Semida Silveira, professor of practice in the Systems Engineering Program at Cornell, presented as a member of the United Nations' Council of Engineers for the Energy Transition, which met in person for the first time at COP27. Near the end of the two-week session, the council released a statement calling for rapid advancement of emerging clean-energy technologies and faster deployment of existing technologies. They also asserted that technical solutions must be matched by policy solutions to ensure that the energy transition will be environmentally and economically just, including for low-income and remote communities.

“A common denominator in the efforts to bring reliable electricity access to remote communities, whether in developing or developed countries, is the role of the local community: without local engagement, it is not possible to have a sustainable solution,” Silveira said. “This discussion is aligned with the growing understanding that energy access needs to be part of an integrated effort to bring income-generating activities to communities and promote sustainable development.”

Sadaf Sobhani, Mechanical and Aerospace Engineering, presented her research on carbon dioxide utilization, additive manufacturing, and advanced low-emission combustion. The insights gained at the conference are highly relevant to her research on high-efficiency, low-emission energy systems, she said.

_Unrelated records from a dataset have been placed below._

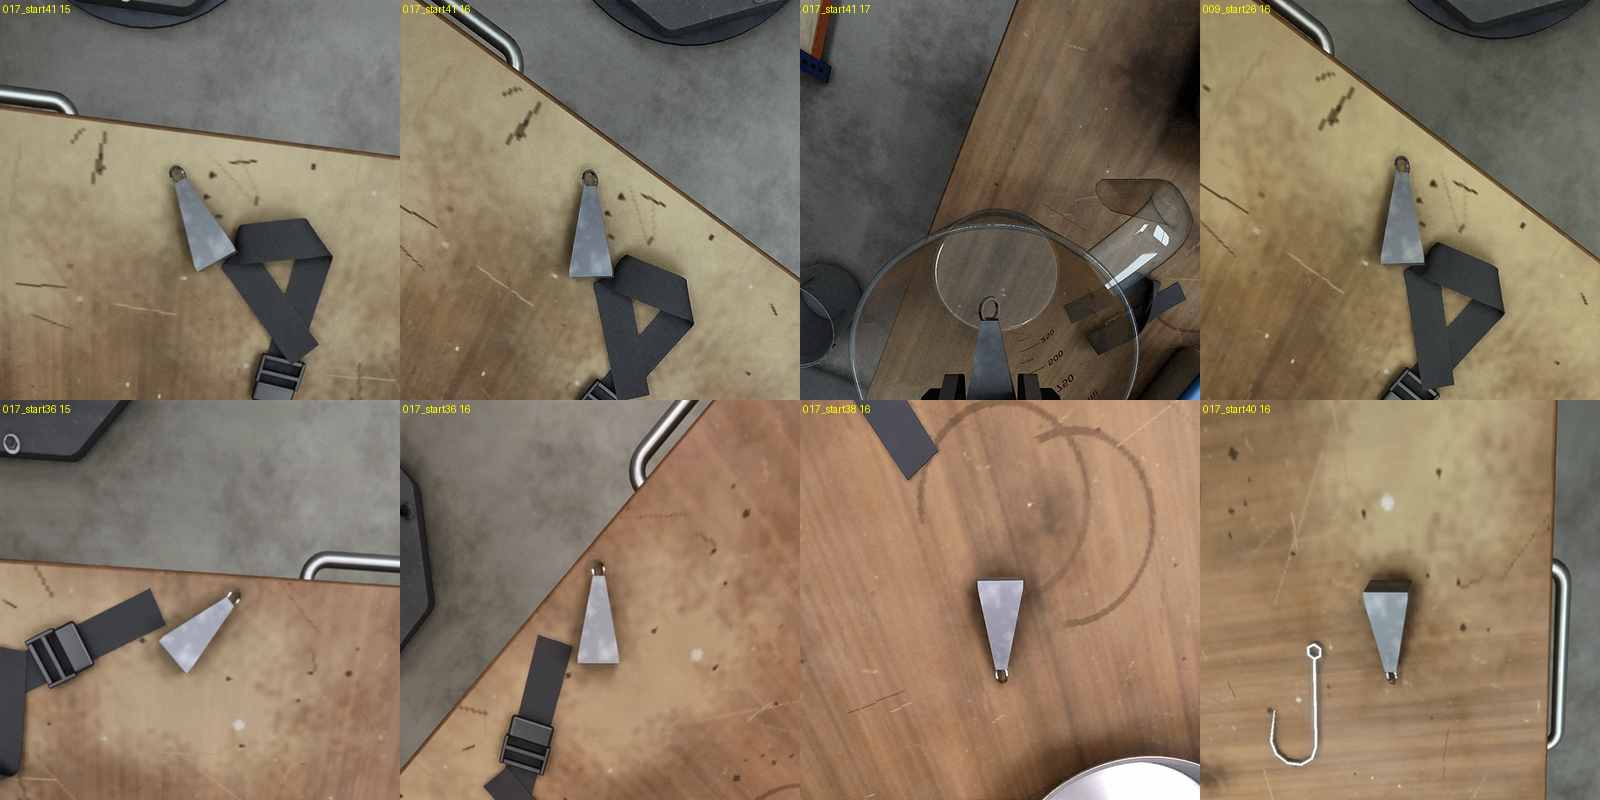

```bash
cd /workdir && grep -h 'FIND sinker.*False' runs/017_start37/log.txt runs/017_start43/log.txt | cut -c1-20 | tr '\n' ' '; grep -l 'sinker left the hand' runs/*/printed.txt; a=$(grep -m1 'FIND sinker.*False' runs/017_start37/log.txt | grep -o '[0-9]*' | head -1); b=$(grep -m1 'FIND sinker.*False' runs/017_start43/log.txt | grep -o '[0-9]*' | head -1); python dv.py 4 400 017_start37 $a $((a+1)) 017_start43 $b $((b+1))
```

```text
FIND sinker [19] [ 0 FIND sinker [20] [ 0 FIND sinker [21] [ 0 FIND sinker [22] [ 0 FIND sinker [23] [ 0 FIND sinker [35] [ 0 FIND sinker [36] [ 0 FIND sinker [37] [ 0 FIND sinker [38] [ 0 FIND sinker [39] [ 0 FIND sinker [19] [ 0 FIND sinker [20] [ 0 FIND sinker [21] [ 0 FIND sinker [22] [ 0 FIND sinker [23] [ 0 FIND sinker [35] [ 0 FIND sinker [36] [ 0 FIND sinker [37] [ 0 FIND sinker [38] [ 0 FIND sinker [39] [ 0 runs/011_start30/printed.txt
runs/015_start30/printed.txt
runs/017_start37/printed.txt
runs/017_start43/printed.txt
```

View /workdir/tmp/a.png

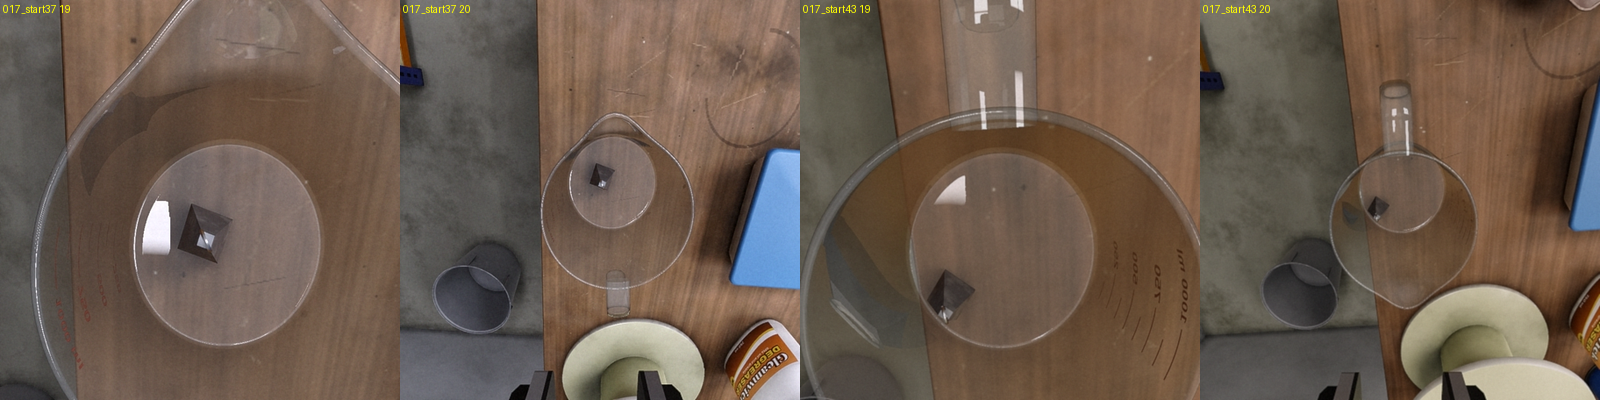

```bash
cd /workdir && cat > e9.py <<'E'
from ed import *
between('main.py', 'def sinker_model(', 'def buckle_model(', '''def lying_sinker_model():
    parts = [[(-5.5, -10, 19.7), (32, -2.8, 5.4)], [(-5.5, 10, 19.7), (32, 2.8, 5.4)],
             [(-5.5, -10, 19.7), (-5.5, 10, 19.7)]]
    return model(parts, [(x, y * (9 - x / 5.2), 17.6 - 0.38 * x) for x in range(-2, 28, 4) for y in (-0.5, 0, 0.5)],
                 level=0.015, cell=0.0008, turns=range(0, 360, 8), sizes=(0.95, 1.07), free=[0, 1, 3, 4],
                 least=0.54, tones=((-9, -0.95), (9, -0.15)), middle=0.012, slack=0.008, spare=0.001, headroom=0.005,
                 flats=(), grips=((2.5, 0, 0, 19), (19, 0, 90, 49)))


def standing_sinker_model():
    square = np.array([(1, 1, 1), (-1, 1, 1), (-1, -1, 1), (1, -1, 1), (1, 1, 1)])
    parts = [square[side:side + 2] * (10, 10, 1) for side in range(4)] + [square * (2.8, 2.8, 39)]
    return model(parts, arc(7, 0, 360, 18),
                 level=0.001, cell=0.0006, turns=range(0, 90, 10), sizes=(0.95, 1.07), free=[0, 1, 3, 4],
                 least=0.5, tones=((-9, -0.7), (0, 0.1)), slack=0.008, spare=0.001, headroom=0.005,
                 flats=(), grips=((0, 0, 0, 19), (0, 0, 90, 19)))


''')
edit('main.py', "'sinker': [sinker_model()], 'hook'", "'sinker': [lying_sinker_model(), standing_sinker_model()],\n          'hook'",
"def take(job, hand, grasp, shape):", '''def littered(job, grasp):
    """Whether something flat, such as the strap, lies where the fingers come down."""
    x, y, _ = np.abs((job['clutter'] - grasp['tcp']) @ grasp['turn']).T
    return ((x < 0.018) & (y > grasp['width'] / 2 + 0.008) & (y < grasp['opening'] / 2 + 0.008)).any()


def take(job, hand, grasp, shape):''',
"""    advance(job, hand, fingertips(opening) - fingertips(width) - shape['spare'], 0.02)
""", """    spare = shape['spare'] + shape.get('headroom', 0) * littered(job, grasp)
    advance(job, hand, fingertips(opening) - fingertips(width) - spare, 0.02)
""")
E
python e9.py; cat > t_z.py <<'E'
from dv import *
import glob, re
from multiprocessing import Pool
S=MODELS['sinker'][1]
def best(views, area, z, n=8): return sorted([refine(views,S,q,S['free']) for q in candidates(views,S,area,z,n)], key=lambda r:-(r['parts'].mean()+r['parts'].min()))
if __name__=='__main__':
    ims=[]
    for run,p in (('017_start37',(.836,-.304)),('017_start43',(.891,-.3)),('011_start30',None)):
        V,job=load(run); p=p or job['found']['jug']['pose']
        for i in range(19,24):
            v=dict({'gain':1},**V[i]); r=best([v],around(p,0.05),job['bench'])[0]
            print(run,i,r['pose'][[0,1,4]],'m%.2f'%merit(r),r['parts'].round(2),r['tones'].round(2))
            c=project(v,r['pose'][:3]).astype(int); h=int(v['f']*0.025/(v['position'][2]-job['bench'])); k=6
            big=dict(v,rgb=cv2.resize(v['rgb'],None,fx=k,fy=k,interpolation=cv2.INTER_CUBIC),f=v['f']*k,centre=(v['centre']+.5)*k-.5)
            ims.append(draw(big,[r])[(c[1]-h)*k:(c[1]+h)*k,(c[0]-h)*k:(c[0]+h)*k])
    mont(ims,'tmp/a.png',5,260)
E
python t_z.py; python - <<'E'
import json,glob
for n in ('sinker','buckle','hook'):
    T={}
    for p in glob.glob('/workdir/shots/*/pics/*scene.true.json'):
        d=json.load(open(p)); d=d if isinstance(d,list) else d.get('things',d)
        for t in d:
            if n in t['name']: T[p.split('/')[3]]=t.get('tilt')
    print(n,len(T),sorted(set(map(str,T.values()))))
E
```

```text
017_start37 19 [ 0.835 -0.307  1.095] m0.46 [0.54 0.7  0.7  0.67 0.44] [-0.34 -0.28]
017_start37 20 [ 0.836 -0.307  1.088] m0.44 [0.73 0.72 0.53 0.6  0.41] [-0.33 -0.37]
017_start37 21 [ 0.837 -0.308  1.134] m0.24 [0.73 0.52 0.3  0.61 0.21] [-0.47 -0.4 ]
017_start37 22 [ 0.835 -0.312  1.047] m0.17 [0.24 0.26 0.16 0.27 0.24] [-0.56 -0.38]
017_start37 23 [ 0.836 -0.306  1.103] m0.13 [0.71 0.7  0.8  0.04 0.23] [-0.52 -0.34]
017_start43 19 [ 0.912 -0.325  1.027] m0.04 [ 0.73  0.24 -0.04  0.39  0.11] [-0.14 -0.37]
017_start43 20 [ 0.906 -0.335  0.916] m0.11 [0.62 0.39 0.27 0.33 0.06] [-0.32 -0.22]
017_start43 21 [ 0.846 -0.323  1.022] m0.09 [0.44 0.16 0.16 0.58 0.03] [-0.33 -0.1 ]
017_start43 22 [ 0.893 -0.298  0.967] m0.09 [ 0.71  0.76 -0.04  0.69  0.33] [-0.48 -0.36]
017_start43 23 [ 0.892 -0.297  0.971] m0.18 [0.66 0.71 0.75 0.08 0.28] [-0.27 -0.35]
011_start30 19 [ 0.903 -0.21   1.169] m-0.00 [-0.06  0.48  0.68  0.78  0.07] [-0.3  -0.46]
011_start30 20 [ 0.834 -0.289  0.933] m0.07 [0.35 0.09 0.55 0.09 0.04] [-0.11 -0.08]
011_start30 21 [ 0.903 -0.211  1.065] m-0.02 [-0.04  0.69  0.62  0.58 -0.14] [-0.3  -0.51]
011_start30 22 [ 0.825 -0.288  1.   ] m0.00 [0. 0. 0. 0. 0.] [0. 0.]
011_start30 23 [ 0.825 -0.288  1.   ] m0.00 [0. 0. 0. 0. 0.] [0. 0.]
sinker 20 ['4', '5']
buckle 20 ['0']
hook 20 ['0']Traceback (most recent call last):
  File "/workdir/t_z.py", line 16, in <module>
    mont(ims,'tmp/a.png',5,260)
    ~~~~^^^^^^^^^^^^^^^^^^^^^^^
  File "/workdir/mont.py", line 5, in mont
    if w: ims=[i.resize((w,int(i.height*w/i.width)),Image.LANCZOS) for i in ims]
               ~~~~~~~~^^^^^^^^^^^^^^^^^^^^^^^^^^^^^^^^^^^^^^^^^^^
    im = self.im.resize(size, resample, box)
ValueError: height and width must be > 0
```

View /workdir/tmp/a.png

“Recent legislation from the Biden administration on advancing decarbonization and clean energy is really significant,” Sobhani said. “I’m feeling inspired as a researcher to continue working in these areas emphasized by the Department of Energy, including clean hydrogen and carbon dioxide conversion.”

Oceans, Climate, and Universities

This year also included the first-ever Oceans Pavilion, and three Cornellians presented about the role of universities in understanding how oceans are protecting us from even-worse climate impacts but paying for it through damages such as coral reef death and loss of seagrasses. Kathy Bunting-Howarth, associate director of New York Sea Grant and assistant director of Cornell Cooperative Extension presented alongside students Eva Fenningdorf ’23 and Katherine Cornett ’23, who were two of the 11 students who attended COP27 as part of Cornell’s delegation.

Bunting-Howarth also participated on a panel exploring the role of universities in taking sustainability from the margins to the mainstream. She spoke about a new Climate Stewards Program, which trains adult volunteers across New York on climate impacts, mitigation, communication, and the role of local governments. At the end of the program, volunteers work with a local government to help it achieve its climate goals. Participants were intrigued by the Land Grant and Sea Grant models bringing university research into communities and informing researchers about community research needs, she said.

“It’s really important that we’re not just an education or research institution for a certain population, but we have an imperative to serve our entire community,” Bunting-Howarth said. “The breadth and depth of the topics presented by Cornell researchers at COP27, combined with our efforts to link that knowledge to communities, demonstrates how Cornell truly is the land—and sea—grant to the world,” she said.

Funding for the Cornell COP27 delegation and the Cornell COP27 exhibit was provided by the Cornell Atkinson Center for Sustainability; funding for student delegates’ travel was provided by deans of the College of Arts and Sciences, College of Agriculture and Life Sciences, the Cornell Jeb E. Brooks School of Public Policy, and the College of Engineering.

John McKain is director of strategic communications for Cornell Atkinson. Krisy Gashler is a freelance writer for Cornell Atkinson.